By degrees she almost monopolized the work and persuaded
him to get rid of one servant girl, who had become
useless since she had taken to working like two; she
economized in the bread, oil and candles; in the corn,
which they gave to the chickens too extravagantly,
and in the fodder for the horses and cattle, which
was rather wasted. She was as miserly about her
master’s money as if it had been her own; and,
by dint of making good bargains, of getting high prices
for all their produce, and by baffling the peasants’
tricks when they offered anything for sale, he, at
last, entrusted her with buying and selling everything,
with the direction of all the laborers, and with the
purchase of provisions necessary for the household;
so that, in a short time, she became. indispensable
to him. She kept such a strict eye on everything
about her that, under her direction, the farm prospered
wonderfully, and for five miles around people talked
of “Master Vallin’s servant,” and
the farmer himself said everywhere: “That
girl is worth more than her weight in gold.”
But time passed by, and her wages remained the same.
Her hard work was accepted as something that was due
from every good servant, and as a mere token of good
will; and she began to think rather bitterly that if
the farmer could put fifty or a hundred crowns extra
into the bank every month, thanks to her, she was
still only earning her two hundred francs a year,
neither more nor less; and so she made up her mind
to ask for an increase of wages.

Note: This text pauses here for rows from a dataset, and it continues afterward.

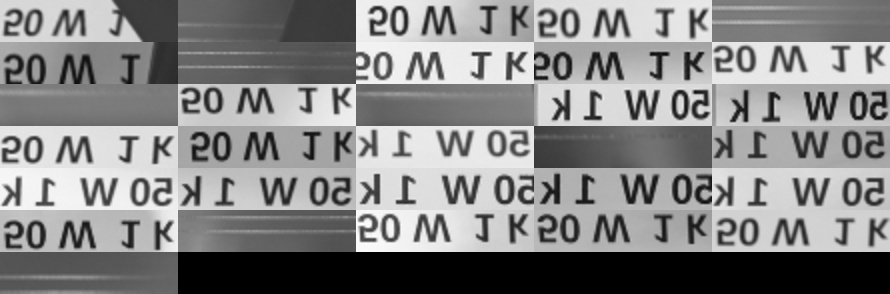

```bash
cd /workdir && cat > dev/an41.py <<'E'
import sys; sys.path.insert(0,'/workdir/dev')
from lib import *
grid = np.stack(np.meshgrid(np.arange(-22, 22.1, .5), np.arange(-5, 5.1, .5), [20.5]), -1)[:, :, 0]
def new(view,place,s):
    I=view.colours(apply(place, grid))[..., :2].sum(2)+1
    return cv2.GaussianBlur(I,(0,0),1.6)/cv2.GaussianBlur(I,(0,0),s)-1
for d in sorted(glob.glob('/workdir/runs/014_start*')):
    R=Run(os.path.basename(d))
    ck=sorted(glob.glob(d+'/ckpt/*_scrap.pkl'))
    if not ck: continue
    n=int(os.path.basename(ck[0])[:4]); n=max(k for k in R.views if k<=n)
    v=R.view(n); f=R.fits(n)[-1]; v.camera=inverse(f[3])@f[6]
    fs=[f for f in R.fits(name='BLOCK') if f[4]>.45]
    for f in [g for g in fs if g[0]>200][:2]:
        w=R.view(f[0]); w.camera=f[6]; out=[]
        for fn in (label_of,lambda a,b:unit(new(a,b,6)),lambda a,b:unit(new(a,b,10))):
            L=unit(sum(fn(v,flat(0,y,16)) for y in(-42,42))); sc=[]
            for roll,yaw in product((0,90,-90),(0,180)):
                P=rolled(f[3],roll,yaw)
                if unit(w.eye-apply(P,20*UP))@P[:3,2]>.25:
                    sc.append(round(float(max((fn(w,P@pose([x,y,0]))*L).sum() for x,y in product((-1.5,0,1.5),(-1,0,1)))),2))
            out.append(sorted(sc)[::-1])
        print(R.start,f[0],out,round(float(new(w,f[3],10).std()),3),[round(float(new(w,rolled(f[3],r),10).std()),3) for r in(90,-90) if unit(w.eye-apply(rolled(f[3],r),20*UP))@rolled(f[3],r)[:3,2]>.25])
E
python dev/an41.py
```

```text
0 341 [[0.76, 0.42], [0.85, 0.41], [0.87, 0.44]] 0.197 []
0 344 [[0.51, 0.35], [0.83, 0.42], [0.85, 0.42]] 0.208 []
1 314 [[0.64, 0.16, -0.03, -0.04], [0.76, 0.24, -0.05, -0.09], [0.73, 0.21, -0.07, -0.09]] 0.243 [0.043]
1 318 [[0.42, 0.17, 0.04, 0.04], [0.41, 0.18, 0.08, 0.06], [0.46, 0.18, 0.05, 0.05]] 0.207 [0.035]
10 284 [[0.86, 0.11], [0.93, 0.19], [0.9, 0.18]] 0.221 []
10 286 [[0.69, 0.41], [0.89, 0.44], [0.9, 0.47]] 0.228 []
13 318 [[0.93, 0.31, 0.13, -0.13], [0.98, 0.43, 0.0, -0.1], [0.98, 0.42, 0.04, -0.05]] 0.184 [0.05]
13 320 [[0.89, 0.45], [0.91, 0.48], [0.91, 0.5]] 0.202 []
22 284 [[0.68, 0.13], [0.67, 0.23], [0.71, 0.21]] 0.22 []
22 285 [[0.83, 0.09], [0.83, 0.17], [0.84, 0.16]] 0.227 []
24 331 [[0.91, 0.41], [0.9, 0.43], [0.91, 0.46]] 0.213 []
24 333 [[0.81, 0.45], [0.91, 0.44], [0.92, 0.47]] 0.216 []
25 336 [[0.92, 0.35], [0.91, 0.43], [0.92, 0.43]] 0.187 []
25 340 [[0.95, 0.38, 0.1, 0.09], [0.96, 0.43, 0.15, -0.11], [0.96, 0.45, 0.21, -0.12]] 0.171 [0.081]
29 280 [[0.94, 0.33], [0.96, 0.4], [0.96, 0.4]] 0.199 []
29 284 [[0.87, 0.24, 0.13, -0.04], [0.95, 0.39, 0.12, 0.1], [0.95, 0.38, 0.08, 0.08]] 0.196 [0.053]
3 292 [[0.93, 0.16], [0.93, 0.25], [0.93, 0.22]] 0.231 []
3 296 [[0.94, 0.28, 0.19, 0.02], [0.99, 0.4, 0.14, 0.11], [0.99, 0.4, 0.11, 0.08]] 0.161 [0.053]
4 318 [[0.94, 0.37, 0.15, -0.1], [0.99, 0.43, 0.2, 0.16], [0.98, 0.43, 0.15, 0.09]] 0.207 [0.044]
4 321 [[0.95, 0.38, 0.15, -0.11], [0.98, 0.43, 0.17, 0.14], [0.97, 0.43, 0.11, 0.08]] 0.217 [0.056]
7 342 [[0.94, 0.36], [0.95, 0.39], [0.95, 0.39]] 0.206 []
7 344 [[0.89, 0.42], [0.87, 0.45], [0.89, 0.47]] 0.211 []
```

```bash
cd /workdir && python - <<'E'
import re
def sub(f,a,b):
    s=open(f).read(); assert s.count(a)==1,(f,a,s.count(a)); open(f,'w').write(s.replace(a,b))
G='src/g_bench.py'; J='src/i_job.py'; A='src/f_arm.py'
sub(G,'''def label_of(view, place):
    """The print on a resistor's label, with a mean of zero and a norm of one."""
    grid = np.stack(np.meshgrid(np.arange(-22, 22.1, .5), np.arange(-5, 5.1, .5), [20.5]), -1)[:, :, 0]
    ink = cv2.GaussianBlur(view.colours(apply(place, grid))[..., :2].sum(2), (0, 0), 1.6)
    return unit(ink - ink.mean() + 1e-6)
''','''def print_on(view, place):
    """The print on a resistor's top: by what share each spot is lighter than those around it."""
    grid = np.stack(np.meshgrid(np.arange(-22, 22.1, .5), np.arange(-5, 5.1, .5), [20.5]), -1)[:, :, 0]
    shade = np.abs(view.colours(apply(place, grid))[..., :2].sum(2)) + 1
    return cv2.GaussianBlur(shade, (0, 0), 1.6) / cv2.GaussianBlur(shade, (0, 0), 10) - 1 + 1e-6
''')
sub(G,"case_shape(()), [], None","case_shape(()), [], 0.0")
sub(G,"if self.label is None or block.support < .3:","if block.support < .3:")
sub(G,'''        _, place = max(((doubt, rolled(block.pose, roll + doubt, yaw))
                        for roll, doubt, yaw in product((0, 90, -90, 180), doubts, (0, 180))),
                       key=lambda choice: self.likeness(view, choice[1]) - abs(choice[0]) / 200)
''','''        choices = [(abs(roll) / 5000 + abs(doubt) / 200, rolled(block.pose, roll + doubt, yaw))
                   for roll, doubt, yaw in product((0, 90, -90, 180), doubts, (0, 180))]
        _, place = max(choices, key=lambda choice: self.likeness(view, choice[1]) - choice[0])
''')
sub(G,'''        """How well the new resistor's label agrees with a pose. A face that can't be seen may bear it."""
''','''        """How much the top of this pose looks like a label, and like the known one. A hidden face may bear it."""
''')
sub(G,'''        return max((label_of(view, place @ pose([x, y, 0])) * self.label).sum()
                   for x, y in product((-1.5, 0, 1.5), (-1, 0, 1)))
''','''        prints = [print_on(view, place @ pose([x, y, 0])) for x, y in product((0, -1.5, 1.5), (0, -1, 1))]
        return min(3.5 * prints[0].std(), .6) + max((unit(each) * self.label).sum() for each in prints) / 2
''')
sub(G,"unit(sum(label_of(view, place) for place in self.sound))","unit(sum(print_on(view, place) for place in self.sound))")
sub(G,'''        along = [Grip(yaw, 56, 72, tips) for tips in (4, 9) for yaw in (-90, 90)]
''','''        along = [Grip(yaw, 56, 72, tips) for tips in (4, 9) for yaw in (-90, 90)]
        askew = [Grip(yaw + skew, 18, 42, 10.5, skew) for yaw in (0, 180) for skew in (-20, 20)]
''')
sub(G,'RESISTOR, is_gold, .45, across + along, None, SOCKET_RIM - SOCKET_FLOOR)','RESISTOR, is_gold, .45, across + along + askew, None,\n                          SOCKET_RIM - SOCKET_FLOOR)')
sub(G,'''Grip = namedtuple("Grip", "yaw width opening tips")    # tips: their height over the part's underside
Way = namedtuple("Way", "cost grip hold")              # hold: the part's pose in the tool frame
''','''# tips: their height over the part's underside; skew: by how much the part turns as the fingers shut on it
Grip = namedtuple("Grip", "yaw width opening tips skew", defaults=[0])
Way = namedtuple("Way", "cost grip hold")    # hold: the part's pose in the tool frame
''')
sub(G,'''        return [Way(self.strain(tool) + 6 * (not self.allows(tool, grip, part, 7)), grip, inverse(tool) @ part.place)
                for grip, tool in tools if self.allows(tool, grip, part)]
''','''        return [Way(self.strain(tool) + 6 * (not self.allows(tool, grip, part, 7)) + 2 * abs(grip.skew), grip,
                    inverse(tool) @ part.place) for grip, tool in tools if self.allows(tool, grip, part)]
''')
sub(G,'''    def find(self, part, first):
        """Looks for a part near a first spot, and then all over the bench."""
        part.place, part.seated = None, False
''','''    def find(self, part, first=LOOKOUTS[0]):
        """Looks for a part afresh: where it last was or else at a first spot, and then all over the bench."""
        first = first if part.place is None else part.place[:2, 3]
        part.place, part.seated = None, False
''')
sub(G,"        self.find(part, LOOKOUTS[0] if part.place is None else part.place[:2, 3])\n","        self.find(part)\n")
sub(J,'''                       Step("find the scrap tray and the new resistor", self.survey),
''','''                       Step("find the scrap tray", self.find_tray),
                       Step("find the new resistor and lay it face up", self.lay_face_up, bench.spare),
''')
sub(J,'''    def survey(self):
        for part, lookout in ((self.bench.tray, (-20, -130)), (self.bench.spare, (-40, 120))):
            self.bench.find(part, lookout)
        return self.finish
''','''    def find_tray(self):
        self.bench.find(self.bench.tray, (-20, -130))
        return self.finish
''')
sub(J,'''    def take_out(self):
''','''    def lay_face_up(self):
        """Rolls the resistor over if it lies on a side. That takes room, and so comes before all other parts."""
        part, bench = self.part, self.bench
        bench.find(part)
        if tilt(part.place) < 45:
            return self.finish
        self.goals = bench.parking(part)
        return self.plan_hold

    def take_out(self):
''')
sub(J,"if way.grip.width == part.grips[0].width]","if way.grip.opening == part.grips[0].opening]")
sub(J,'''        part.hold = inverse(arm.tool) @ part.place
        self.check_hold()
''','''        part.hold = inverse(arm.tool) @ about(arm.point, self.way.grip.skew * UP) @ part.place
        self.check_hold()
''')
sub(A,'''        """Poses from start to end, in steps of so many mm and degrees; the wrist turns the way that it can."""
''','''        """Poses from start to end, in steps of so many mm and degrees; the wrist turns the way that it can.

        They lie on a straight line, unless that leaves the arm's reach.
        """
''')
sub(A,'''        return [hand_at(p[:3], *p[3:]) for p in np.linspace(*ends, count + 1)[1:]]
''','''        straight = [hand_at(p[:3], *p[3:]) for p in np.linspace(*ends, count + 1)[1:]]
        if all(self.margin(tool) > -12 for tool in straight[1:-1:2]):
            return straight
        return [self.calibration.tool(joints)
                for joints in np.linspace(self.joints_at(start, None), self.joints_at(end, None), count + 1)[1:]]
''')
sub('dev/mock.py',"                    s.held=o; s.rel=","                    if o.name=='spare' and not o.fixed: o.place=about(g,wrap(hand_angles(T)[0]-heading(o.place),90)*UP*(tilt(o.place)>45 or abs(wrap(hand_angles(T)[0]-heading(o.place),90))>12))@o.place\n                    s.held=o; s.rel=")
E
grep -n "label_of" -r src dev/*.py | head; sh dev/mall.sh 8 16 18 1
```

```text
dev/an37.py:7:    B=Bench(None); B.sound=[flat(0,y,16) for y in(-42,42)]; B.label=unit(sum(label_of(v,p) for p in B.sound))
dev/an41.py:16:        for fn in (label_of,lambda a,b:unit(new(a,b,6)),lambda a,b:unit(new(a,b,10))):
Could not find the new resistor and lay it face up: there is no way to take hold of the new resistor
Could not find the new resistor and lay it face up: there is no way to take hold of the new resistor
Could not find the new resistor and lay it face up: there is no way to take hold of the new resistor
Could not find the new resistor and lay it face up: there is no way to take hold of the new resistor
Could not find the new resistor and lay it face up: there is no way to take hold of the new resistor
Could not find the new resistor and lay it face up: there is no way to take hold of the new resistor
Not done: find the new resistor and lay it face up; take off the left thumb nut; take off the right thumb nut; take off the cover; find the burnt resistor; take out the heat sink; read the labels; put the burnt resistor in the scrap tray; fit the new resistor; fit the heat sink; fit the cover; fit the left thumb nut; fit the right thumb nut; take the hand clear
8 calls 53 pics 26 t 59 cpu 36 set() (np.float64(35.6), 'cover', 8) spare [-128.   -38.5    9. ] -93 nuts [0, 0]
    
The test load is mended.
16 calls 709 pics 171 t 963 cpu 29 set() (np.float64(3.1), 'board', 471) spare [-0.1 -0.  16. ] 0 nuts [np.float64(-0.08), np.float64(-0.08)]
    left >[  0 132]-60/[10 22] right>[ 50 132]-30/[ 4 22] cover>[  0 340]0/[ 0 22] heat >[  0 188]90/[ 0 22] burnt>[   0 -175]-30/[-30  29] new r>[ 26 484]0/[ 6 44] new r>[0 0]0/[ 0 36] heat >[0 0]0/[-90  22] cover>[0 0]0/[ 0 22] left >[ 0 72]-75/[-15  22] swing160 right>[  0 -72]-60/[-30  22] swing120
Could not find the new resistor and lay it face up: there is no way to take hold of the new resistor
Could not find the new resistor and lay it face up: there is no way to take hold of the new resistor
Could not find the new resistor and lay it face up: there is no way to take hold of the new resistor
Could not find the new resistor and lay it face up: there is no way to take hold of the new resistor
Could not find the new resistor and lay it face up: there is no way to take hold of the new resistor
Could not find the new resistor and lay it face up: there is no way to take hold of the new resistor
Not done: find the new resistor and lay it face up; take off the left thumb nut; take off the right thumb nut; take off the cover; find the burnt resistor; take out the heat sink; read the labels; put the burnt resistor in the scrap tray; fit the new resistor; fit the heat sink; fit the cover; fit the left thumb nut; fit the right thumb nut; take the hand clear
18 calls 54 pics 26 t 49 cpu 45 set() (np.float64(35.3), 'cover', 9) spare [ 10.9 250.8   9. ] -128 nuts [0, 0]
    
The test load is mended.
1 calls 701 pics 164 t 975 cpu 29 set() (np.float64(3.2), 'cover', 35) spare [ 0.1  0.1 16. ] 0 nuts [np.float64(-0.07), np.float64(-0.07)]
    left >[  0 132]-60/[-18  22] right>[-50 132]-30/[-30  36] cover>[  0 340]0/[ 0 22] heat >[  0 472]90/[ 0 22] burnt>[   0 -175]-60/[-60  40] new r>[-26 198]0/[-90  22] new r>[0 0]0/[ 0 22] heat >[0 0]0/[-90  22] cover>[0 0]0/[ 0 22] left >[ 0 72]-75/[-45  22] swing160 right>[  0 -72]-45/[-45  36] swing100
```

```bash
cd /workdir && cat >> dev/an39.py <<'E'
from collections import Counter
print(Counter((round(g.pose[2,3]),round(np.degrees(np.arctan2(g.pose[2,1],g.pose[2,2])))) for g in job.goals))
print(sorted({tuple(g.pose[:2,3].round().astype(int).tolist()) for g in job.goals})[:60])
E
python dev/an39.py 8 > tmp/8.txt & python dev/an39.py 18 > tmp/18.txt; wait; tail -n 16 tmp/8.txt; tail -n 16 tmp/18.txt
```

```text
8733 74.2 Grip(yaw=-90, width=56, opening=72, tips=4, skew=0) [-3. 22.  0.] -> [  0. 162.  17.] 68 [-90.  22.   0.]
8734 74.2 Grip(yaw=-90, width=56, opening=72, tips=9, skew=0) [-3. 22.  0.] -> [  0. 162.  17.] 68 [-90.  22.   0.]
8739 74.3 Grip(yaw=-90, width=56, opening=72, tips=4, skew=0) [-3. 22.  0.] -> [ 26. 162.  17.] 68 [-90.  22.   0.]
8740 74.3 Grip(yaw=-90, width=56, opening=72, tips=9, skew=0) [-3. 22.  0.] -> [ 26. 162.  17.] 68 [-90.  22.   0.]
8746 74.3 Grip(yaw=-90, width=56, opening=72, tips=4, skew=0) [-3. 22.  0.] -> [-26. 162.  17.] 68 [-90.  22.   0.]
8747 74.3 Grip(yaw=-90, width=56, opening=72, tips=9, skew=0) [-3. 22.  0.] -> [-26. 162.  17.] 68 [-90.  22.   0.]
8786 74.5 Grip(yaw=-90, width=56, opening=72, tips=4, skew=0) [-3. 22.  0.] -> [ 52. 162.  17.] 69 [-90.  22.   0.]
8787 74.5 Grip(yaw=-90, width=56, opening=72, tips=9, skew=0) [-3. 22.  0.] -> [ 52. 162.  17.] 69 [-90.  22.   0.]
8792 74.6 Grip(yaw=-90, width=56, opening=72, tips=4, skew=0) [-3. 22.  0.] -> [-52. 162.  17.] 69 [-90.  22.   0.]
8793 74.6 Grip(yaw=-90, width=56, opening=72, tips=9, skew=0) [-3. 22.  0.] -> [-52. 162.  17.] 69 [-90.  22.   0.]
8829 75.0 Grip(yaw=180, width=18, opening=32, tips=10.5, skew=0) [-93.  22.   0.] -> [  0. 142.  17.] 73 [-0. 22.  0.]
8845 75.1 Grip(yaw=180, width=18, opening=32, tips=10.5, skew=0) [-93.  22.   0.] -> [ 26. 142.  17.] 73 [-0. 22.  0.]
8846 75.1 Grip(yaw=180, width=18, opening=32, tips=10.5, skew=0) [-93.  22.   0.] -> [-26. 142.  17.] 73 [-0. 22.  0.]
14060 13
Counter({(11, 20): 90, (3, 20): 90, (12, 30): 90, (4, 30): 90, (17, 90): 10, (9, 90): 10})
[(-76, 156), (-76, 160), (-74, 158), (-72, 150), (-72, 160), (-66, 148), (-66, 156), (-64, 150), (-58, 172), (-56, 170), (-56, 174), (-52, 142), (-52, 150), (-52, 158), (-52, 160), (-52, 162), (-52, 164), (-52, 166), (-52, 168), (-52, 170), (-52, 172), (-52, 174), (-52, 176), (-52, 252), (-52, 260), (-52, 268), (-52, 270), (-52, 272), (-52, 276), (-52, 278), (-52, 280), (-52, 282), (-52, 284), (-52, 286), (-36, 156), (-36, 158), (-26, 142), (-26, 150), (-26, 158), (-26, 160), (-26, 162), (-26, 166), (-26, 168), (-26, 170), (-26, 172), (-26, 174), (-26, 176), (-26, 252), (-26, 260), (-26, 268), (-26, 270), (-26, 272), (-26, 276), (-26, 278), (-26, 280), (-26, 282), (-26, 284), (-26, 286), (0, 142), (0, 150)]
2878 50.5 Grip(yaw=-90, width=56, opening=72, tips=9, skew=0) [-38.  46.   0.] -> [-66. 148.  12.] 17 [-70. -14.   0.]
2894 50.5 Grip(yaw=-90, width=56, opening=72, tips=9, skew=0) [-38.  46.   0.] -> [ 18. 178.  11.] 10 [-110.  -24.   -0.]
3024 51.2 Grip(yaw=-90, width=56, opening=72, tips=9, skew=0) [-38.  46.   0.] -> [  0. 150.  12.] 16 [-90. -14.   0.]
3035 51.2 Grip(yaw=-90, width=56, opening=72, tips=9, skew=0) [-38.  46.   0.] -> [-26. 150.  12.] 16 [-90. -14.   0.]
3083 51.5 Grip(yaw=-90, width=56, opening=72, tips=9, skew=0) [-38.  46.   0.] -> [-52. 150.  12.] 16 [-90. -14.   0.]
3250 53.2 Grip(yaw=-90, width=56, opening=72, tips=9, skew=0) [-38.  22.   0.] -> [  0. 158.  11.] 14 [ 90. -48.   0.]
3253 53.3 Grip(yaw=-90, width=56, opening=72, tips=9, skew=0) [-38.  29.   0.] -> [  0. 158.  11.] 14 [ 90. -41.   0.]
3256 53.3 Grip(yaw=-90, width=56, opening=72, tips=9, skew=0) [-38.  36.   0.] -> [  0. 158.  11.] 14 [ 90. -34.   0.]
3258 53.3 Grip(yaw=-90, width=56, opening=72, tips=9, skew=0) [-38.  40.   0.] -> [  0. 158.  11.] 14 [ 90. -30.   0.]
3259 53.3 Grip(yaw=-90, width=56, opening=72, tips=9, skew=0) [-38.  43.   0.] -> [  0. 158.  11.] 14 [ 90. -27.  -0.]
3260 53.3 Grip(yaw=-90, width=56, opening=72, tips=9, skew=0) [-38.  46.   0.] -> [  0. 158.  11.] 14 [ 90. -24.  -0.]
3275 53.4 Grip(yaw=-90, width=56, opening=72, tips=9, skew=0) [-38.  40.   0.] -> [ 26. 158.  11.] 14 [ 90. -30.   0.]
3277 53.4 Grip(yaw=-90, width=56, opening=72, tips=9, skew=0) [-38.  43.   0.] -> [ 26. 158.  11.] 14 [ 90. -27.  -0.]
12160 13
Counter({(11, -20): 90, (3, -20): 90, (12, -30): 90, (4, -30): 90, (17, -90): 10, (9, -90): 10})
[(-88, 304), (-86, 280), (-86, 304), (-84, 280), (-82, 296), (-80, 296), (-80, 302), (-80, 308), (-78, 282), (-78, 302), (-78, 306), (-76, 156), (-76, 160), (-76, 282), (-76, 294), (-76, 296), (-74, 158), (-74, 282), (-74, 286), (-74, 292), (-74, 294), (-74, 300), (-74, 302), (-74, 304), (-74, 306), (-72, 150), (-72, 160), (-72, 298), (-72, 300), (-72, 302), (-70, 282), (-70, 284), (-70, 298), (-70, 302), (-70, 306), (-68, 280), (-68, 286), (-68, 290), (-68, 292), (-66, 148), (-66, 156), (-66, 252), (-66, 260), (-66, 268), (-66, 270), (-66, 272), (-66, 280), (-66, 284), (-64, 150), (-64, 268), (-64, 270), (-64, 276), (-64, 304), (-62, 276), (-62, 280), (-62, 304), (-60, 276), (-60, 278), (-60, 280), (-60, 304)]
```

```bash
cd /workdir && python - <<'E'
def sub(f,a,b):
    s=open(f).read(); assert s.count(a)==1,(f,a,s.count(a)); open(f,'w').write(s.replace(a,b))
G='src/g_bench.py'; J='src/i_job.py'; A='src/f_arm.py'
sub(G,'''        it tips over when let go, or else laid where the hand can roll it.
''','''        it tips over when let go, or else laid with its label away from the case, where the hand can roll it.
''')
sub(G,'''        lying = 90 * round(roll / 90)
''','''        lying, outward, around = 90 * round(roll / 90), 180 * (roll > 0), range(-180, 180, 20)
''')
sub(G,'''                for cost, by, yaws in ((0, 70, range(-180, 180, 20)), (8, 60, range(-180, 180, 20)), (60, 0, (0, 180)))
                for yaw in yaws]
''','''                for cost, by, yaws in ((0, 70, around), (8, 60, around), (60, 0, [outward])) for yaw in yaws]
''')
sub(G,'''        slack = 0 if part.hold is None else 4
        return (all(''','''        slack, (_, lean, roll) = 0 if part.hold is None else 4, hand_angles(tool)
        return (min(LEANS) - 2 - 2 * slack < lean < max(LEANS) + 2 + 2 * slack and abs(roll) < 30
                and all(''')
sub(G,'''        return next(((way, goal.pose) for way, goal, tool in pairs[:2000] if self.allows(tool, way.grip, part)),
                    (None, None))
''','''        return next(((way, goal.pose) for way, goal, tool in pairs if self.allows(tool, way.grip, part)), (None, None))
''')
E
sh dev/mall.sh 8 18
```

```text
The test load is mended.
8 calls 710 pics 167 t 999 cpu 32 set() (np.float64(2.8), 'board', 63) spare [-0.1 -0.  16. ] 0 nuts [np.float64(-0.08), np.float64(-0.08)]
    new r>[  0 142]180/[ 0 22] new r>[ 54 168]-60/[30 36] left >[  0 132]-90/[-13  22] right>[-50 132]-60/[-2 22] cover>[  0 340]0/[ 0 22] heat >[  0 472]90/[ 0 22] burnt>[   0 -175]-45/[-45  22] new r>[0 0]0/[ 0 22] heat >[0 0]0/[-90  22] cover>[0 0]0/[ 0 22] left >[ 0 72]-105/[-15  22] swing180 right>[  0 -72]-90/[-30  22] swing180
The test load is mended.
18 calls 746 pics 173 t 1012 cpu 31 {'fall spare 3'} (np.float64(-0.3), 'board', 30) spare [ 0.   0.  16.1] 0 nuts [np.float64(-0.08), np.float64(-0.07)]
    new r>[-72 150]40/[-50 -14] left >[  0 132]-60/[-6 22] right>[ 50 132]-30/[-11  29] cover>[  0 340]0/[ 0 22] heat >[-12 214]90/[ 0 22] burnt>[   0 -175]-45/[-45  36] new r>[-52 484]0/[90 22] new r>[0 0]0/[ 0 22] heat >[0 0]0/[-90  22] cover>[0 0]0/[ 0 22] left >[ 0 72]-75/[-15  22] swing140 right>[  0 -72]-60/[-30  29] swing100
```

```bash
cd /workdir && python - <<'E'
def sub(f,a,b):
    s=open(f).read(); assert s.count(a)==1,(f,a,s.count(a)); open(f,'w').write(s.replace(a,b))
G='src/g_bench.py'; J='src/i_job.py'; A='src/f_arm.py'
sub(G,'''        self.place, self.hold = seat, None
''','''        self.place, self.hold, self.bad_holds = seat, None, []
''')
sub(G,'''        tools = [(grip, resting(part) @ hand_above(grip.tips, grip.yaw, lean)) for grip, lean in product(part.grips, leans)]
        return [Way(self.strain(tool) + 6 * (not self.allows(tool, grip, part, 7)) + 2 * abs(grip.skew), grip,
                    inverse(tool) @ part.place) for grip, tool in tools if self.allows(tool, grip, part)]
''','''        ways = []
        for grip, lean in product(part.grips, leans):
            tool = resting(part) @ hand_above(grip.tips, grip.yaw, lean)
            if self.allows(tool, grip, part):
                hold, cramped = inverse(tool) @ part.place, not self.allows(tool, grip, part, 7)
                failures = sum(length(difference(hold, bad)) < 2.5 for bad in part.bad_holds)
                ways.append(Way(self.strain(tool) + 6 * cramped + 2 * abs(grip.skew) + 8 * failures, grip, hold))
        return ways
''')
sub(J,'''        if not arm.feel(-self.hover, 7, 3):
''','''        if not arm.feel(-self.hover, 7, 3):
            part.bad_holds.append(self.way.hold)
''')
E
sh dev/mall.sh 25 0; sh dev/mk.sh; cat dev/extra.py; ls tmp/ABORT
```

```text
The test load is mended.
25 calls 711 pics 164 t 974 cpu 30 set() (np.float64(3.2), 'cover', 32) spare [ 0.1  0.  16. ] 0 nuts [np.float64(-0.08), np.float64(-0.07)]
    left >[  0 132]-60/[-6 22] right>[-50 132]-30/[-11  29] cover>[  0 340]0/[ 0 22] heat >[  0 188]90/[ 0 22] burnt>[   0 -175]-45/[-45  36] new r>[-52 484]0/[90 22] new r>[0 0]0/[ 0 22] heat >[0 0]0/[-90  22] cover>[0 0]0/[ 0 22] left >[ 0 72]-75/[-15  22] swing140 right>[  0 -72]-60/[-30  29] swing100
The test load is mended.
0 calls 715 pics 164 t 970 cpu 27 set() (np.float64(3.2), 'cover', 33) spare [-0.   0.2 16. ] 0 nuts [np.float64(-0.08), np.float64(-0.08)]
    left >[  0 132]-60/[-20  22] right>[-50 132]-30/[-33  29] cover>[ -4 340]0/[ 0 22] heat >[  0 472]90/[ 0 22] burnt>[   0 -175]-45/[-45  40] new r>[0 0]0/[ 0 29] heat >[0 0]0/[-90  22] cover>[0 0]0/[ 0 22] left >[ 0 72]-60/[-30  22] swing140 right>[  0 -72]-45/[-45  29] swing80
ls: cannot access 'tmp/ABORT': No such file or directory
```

She went to
see the schoolmaster three times about it, but when
she got there, she spoke about something else.
She felt a kind of modesty in asking for money, as
if it were something disgraceful; but, at last, one
day, when the farmer was having breakfast by himself
in the kitchen, she said to him, with some embarrassment,
that she wished to speak to him particularly.
He raised his head in surprise, with both his hands
on the table, holding his knife, with its point in
the air, in one, and a piece of bread in the other,
and he looked fixedly at, the girl, who felt uncomfortable
under his gaze, but asked for a week’s holiday,
so that she might get away, as she was not very well.
He acceded to her request immediately, and then added,
in some embarrassment himself:
“When you come back, I shall have something
to say to you myself.”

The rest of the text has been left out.